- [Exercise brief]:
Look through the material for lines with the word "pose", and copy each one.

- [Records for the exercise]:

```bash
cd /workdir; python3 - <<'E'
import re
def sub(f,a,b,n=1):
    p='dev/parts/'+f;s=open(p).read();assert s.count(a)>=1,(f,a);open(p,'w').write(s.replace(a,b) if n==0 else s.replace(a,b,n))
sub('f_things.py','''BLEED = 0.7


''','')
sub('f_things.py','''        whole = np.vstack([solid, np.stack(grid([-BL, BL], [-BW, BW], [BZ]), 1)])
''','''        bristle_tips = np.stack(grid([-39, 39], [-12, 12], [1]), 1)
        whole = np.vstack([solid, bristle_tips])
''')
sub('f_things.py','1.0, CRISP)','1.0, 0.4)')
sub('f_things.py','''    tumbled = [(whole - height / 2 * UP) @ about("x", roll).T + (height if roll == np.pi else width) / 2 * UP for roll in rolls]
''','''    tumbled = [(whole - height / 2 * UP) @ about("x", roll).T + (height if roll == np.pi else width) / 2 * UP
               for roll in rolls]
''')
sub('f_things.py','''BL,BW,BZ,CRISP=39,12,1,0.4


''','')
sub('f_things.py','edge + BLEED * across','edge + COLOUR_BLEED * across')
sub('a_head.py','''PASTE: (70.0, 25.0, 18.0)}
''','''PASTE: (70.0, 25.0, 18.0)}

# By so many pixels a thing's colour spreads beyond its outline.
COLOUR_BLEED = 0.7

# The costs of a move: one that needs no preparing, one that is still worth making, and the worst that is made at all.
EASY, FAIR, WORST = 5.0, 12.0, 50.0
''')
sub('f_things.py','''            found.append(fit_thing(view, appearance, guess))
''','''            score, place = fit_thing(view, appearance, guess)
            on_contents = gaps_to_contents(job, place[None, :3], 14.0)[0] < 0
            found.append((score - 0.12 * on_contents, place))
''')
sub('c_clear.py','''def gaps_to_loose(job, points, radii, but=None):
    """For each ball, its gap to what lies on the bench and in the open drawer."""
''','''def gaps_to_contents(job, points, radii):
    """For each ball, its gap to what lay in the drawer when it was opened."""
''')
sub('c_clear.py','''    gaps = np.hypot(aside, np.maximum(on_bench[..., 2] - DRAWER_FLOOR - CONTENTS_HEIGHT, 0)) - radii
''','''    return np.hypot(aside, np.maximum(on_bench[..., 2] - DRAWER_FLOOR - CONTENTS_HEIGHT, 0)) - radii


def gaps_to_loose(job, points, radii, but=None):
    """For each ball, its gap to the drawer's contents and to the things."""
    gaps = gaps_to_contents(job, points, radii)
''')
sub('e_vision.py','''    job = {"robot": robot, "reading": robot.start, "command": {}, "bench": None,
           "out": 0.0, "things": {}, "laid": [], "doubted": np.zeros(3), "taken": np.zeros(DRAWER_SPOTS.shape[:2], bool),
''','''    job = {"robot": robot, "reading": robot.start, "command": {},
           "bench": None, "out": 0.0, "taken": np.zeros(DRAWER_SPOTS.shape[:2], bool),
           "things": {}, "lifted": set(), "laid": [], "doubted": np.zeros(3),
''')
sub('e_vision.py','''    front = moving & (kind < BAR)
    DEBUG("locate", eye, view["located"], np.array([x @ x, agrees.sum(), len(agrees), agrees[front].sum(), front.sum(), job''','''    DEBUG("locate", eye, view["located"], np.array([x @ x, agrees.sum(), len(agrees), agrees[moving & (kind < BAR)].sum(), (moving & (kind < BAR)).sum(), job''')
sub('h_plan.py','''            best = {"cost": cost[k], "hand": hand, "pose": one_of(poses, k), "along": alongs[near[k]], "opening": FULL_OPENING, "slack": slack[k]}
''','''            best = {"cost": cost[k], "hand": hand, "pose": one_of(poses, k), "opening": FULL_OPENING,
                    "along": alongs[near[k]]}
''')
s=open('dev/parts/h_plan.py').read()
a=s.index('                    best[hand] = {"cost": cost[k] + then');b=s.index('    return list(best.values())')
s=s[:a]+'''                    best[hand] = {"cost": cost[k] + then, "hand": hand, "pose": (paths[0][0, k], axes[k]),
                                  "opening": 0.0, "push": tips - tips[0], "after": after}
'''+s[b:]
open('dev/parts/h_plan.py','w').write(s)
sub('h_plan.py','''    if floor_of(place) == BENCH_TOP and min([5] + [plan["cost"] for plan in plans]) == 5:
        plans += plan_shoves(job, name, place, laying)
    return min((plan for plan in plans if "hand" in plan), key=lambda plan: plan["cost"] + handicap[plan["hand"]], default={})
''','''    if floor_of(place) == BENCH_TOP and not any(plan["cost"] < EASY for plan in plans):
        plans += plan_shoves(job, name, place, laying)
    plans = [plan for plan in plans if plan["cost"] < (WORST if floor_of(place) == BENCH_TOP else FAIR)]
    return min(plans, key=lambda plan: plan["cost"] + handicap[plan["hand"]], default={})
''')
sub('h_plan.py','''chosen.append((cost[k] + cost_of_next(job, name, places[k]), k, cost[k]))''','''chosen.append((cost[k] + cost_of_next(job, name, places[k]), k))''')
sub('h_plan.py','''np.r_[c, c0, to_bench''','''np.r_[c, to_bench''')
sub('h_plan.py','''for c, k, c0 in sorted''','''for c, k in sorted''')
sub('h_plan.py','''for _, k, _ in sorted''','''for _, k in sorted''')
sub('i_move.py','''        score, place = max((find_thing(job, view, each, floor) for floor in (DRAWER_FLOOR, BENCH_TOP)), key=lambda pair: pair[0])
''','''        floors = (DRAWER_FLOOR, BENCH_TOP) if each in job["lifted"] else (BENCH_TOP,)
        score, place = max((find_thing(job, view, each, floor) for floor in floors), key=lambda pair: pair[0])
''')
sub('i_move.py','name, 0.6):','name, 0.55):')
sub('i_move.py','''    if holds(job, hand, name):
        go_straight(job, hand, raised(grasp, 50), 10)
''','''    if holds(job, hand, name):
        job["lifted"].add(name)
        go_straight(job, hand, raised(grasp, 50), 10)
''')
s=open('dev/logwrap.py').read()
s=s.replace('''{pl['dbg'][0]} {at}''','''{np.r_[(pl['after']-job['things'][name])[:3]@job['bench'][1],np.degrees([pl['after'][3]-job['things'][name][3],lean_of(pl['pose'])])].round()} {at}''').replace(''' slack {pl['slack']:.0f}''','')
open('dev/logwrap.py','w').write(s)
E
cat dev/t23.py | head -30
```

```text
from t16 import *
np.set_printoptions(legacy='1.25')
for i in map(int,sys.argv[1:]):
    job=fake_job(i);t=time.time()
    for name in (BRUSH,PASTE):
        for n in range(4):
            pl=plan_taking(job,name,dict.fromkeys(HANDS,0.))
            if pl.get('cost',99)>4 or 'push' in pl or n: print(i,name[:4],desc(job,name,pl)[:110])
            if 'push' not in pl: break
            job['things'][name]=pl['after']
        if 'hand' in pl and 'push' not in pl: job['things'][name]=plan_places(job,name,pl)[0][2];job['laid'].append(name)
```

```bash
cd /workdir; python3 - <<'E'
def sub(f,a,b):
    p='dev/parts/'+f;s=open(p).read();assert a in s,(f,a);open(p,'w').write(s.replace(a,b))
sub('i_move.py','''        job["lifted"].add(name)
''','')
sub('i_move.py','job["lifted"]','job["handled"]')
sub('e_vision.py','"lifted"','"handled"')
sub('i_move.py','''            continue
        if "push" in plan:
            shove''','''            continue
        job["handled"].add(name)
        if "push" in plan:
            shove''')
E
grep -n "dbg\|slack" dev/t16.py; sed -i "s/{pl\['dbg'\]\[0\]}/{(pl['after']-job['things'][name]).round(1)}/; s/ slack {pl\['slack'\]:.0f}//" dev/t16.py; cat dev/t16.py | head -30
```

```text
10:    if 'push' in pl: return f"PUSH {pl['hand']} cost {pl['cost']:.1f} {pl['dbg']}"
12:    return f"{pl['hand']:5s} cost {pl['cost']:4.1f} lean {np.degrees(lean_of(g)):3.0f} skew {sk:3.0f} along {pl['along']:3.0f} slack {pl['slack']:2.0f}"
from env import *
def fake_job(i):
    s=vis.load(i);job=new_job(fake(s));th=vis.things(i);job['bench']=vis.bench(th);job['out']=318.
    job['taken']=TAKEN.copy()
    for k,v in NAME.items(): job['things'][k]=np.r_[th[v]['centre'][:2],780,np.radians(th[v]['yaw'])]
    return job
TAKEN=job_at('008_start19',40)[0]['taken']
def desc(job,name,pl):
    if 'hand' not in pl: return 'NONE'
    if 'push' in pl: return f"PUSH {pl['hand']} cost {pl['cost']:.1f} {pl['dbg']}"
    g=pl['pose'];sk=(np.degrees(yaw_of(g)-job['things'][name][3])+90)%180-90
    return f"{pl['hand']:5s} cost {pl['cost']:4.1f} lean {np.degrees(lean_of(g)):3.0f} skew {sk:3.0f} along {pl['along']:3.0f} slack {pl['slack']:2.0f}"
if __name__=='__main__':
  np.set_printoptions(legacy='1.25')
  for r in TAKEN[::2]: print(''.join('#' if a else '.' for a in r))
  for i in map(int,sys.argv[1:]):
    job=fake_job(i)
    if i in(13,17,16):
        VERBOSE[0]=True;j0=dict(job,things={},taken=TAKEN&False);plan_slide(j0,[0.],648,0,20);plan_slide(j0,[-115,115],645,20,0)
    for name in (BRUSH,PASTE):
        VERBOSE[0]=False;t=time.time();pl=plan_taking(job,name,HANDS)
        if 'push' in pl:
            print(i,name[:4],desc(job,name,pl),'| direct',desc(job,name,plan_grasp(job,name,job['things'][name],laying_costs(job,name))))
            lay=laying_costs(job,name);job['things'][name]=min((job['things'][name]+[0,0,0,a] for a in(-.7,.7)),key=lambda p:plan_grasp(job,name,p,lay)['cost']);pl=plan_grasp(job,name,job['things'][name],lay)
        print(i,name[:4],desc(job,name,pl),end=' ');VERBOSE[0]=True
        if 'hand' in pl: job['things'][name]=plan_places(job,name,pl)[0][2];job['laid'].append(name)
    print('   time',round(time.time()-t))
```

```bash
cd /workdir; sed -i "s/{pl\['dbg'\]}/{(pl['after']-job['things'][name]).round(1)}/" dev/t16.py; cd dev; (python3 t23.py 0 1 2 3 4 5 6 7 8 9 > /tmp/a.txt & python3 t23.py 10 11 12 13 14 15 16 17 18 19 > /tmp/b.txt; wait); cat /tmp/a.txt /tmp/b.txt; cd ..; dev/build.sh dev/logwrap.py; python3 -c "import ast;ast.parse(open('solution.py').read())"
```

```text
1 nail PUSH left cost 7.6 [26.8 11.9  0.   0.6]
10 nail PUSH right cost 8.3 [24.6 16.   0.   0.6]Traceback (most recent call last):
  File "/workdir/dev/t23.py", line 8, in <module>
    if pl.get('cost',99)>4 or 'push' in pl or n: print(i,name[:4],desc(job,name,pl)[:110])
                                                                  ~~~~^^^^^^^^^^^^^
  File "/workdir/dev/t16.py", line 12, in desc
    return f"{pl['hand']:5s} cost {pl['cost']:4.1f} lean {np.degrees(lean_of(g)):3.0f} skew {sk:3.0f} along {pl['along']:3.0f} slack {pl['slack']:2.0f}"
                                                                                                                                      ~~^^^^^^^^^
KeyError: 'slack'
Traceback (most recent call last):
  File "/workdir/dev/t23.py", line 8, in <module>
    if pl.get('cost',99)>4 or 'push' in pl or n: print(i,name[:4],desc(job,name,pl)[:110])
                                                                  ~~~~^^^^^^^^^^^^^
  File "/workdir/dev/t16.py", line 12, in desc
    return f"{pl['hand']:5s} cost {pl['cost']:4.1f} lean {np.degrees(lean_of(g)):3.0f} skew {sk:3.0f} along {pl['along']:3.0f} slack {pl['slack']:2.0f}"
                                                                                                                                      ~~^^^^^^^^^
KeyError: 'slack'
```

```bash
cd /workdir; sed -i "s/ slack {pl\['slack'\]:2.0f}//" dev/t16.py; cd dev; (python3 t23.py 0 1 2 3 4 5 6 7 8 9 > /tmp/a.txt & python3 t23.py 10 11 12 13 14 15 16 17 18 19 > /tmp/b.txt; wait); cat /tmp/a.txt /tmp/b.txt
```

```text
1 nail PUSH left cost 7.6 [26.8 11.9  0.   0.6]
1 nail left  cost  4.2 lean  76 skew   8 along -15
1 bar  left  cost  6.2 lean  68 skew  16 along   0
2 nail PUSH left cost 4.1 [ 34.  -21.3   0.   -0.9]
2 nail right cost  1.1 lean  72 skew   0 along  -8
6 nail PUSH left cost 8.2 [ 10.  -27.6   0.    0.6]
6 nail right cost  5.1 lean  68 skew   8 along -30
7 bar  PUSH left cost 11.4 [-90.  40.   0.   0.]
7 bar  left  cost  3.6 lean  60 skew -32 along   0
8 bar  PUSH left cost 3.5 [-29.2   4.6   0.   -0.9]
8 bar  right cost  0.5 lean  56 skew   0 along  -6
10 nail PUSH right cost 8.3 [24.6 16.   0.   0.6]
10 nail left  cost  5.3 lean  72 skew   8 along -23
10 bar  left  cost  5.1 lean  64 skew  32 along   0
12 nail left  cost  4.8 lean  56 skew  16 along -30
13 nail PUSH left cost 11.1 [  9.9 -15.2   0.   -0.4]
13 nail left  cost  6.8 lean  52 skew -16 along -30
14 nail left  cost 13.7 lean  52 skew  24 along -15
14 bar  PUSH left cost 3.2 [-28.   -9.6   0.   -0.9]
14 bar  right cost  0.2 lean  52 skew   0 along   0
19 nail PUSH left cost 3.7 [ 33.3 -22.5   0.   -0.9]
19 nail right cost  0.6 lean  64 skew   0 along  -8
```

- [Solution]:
sub('h_plan.py','''            best = {"cost": cost[k], "hand": hand, "pose": one_of(poses, k), "along": alongs[near[k]], "opening": FULL_OPENING, "slack": slack[k]}
''','''            best = {"cost": cost[k], "hand": hand, "pose": one_of(poses, k), "opening": FULL_OPENING,
s=s[:a]+'''                    best[hand] = {"cost": cost[k] + then, "hand": hand, "pose": (paths[0][0, k], axes[k]),
s=s.replace('''{pl['dbg'][0]} {at}''','''{np.r_[(pl['after']-job['things'][name])[:3]@job['bench'][1],np.degrees([pl['after'][3]-job['things'][name][3],lean_of(pl['pose'])])].round()} {at}''').replace(''' slack {pl['slack']:.0f}''','')
    g=pl['pose'];sk=(np.degrees(yaw_of(g)-job['things'][name][3])+90)%180-90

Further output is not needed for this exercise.